L’ancien responsable est, aussi, pointé du doigt dans le massacre de la prison d’Abou Salim, où se trouvaient de nombreux prisonniers politiques, à Tripoli, et où, plus d’un millier de prisonniers ont été tués dans une fusillade en 1996.

Abdallah al-Senoussi est resté fidèle à Mu’ammar al Kadhafi jusqu’au bout. Le 21 août 2011, jour de l’entrée des rebelles dans la capitale, il était venu parler aux journalistes étrangers, à Tripoli, en accusant « les renseignements occidentaux et l’Otan de travailler côte à côte avec Al-Qaïda pour détruire le Libye ». La Mauritanie n’est pas signataire du Statut de Rome portant création de la CPI et n’a, en théorie, pas l’obligation de lui livrer Senoussi.

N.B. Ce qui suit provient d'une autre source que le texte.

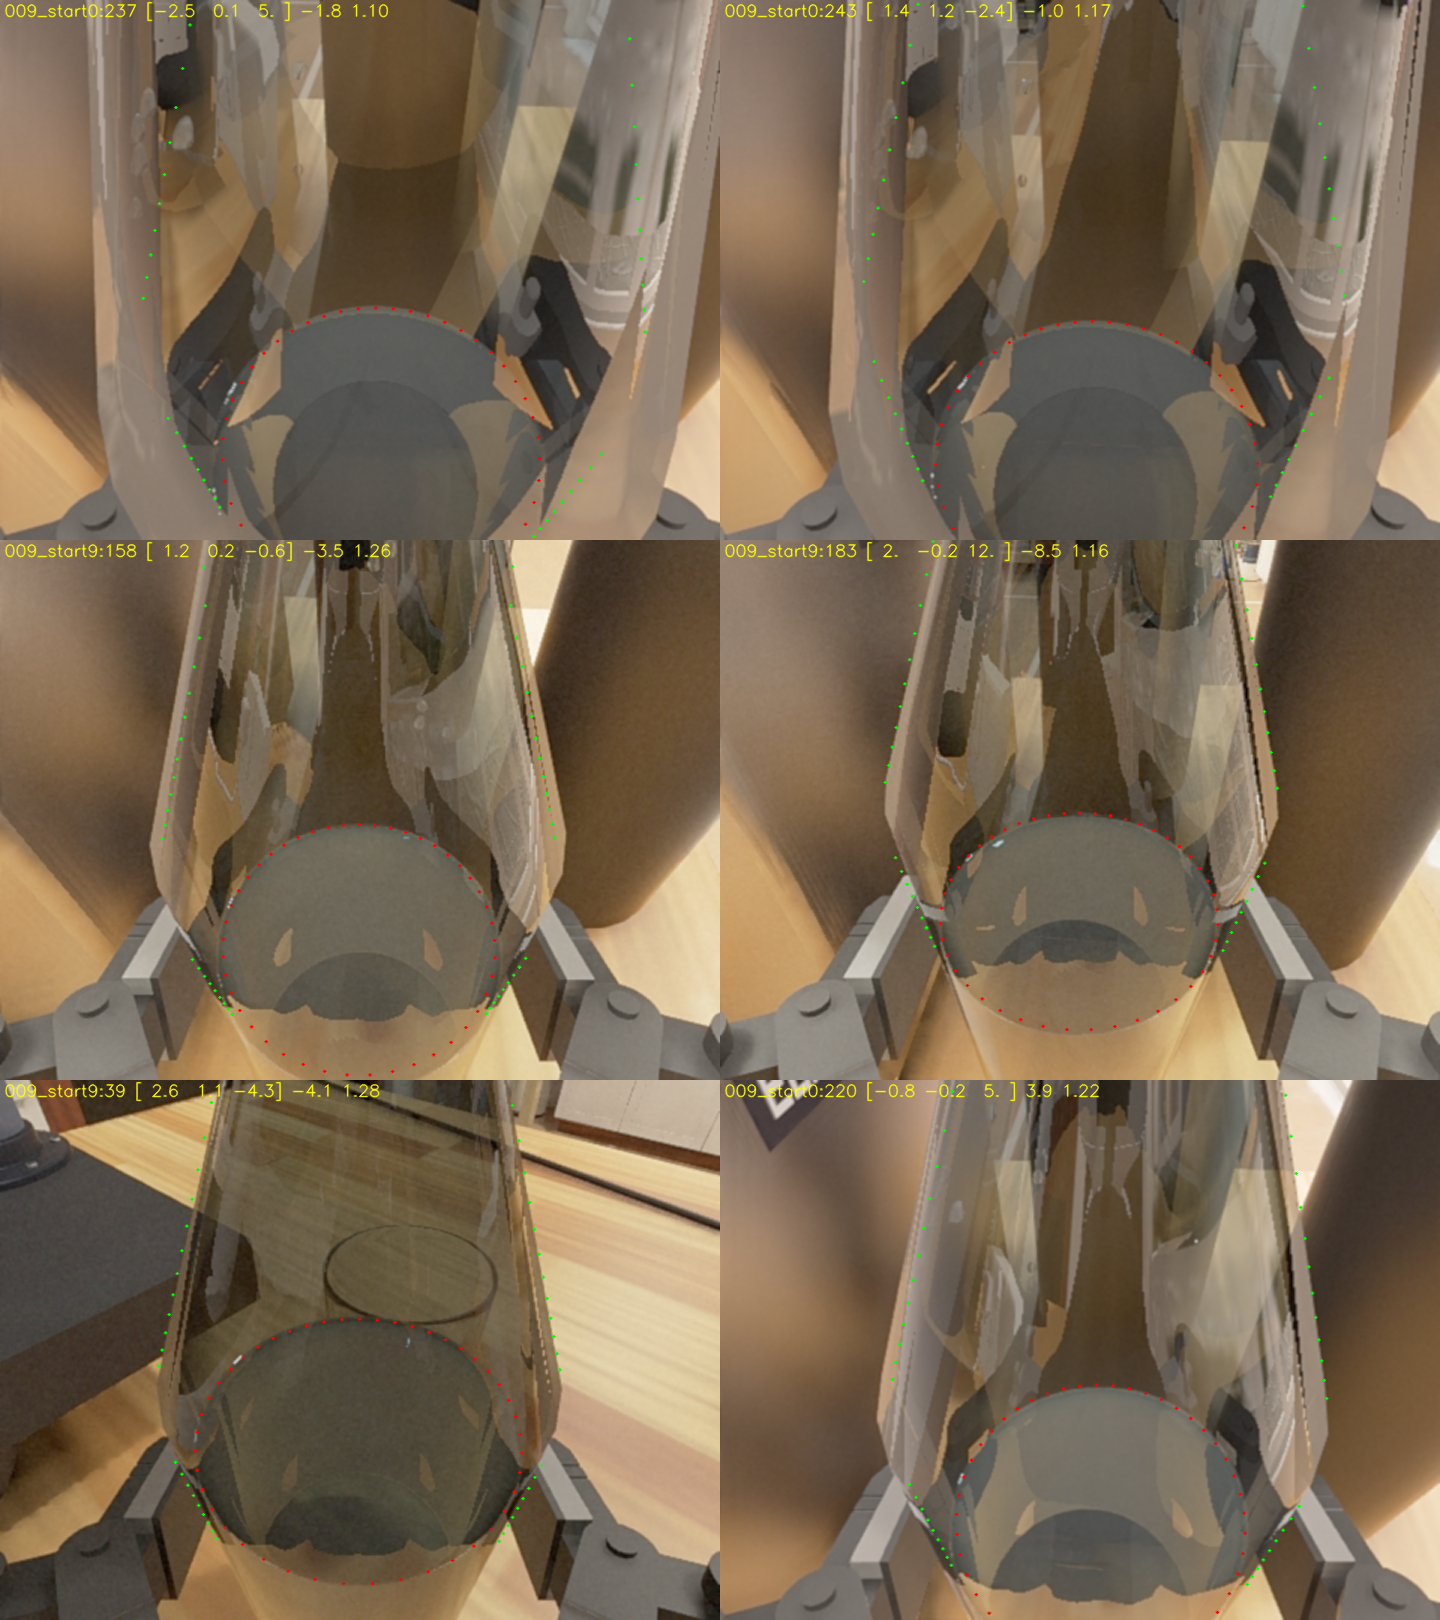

La Mauritanie n’a reconnu que, tardivement le CNT, le 24 novembre 2011. Le président Mohamed Ould Abdel Aziz avait expliqué que le fait de présider le comité de l’Union africaine chargé d’une médiation entre les rebelles et Kadhafi, était une position qui « nous impose de demeurer à équidistance entre les deux parties en conflit ». Dès le mois de juin, il avait, cependant, estimé que le colonel Kadhafi ne pouvait « plus diriger la Libye » et que « son départ » devenait « une nécessité ».